All that being said, the scientific language also begins to sound a little optimistic here and there. Once again, interesting. Other scientifically suggested effects of ayahuasca include reduction of anxiety, treatment of addiction, tissue protection, reversal of diseases such as Alzheimer's and Parkinson’s, and from another angle, once again, cancer treatment (having this time to do with DMT). Though the research is far from complete in all these areas, the idea that something like this could exist is mind expanding, to say the least.
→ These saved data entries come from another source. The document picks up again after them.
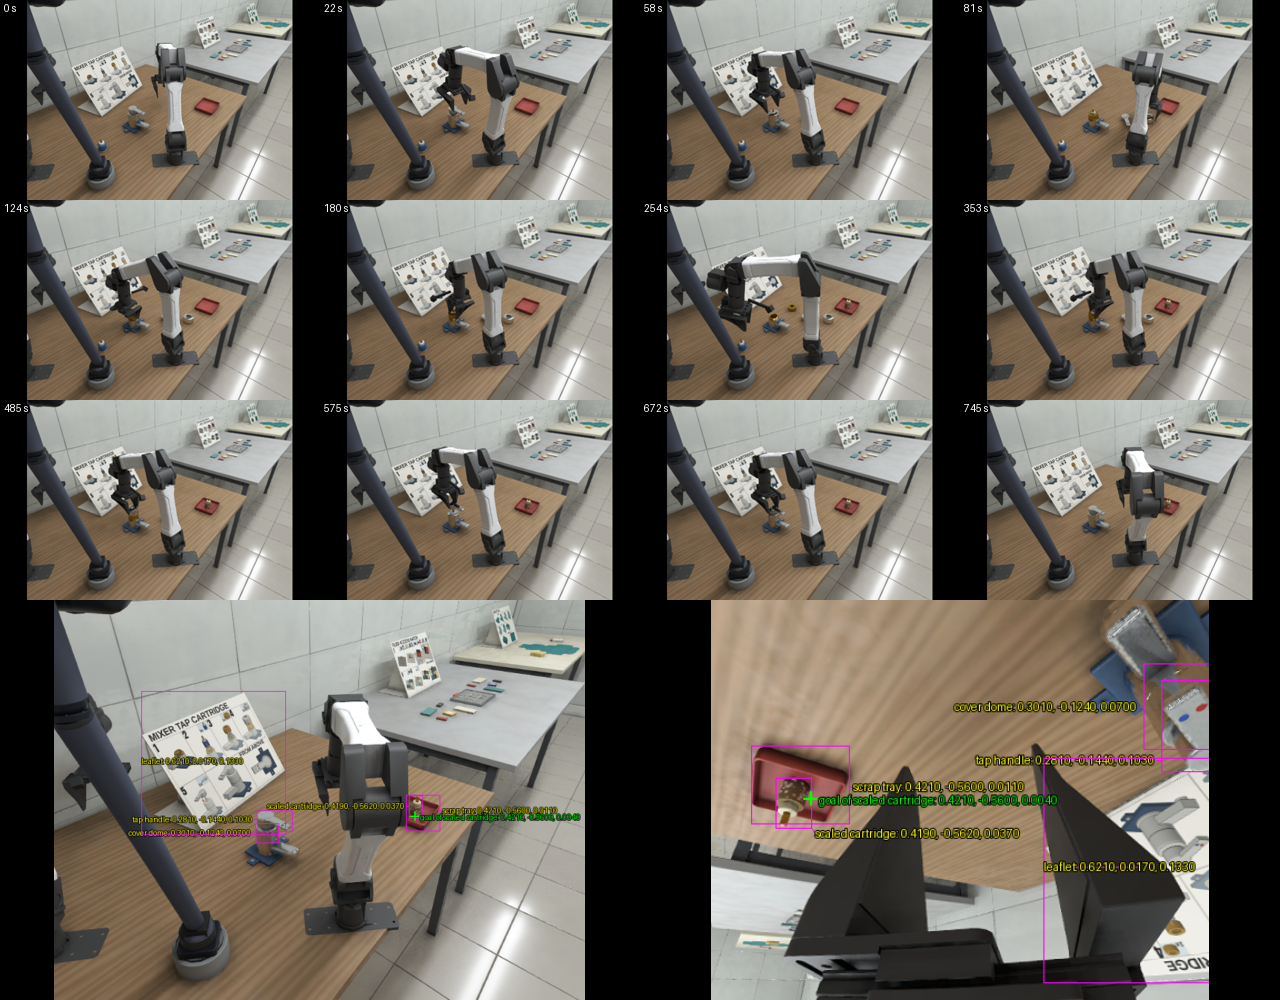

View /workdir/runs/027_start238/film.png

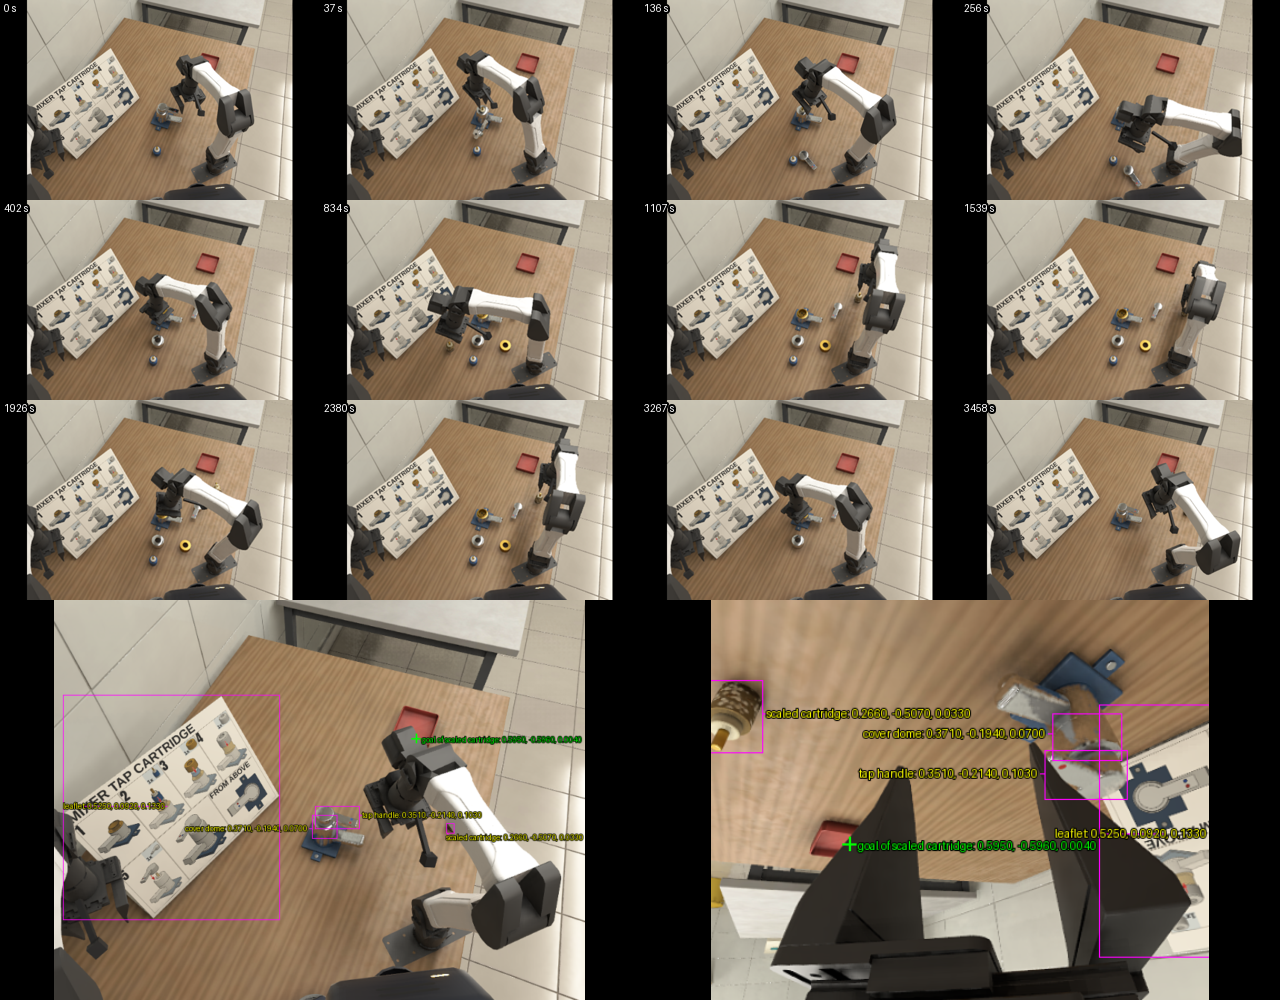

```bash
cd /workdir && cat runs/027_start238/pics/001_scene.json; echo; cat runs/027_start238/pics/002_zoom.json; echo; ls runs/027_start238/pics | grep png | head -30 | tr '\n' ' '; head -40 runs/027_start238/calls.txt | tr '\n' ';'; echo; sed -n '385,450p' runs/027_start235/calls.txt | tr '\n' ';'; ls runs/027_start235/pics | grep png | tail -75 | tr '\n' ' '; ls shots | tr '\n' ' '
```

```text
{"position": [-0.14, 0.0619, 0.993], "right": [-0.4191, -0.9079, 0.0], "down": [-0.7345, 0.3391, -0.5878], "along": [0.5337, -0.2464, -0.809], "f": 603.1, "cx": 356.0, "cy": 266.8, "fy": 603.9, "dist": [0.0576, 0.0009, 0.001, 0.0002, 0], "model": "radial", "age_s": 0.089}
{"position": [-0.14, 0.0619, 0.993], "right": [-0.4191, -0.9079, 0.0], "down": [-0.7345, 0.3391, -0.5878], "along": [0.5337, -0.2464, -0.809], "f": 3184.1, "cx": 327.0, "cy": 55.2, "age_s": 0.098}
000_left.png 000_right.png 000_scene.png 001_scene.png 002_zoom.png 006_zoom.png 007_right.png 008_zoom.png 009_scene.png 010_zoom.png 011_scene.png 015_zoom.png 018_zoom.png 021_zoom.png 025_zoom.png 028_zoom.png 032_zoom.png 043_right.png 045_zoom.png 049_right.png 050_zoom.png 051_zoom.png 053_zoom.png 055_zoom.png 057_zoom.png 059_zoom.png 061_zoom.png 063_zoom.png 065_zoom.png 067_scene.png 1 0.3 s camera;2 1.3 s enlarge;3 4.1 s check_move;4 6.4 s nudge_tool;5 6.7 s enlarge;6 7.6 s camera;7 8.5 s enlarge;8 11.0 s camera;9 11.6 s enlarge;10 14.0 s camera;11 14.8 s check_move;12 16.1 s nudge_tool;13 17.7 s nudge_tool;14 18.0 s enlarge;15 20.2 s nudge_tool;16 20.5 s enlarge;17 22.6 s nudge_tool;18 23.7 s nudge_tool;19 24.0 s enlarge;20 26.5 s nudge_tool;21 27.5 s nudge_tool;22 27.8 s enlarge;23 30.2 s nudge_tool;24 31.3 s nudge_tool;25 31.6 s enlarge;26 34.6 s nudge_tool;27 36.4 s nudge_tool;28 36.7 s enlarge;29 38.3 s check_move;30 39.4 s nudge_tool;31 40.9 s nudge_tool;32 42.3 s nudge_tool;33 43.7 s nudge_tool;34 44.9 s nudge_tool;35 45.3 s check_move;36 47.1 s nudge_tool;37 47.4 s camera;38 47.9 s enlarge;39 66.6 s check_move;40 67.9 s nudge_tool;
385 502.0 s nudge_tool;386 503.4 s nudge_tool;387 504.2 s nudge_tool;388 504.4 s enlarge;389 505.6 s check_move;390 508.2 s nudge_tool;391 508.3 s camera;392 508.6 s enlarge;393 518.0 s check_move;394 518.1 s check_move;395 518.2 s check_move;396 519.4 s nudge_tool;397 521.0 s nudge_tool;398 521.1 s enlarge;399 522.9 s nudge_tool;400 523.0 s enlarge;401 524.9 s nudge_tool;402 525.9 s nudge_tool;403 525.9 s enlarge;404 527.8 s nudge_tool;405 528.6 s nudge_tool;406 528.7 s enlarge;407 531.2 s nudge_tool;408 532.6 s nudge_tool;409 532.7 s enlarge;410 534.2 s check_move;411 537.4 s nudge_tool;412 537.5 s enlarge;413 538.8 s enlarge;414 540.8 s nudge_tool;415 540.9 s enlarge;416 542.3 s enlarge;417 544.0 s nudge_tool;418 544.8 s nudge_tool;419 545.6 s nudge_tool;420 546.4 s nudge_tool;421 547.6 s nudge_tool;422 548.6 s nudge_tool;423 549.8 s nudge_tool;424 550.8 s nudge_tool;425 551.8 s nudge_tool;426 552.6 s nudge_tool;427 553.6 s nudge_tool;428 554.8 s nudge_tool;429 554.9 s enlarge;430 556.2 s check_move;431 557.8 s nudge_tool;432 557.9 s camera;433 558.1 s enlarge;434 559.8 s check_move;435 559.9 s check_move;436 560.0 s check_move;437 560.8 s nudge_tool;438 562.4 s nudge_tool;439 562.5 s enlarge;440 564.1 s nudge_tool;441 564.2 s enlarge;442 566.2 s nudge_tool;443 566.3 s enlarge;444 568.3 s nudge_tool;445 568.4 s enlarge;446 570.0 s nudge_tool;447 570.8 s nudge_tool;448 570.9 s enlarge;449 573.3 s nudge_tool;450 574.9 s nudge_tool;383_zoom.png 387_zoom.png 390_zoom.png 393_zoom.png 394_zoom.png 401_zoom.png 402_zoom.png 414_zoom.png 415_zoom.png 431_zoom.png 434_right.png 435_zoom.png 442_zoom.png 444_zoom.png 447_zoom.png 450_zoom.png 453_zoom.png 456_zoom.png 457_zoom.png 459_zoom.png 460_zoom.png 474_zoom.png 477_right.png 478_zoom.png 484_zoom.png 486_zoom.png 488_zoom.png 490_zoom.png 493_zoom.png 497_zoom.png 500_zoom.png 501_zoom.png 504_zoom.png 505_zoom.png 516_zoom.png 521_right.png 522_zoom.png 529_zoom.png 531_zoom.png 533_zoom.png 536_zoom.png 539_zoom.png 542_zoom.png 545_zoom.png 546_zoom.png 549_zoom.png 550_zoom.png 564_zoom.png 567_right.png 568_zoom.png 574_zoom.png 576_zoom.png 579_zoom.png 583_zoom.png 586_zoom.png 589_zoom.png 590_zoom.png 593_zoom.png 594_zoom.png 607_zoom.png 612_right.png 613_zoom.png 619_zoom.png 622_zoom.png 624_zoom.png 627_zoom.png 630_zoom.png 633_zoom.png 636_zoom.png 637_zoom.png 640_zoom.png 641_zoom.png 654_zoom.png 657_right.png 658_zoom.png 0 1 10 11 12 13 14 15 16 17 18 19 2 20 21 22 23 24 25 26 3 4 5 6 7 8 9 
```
Though there is still significant skepticism around holistic medicine and holistic understandings over all, it is curious to live in a time in which science is beginning to critically consider these ideas. Science is just now connecting neurology and human behavior. The 2017 Nobel Prize in economics was given to Richard Thaler, whose life’s work has just been figuring out the oddities of human behavior. All this rigorous science and reductionist misunderstanding for almost 1000 years, to begin to figure out what a guy worked out by sitting under a fig tree for a week. Maybe spiritual enlightenment and science aren’t different sides of the coin after all.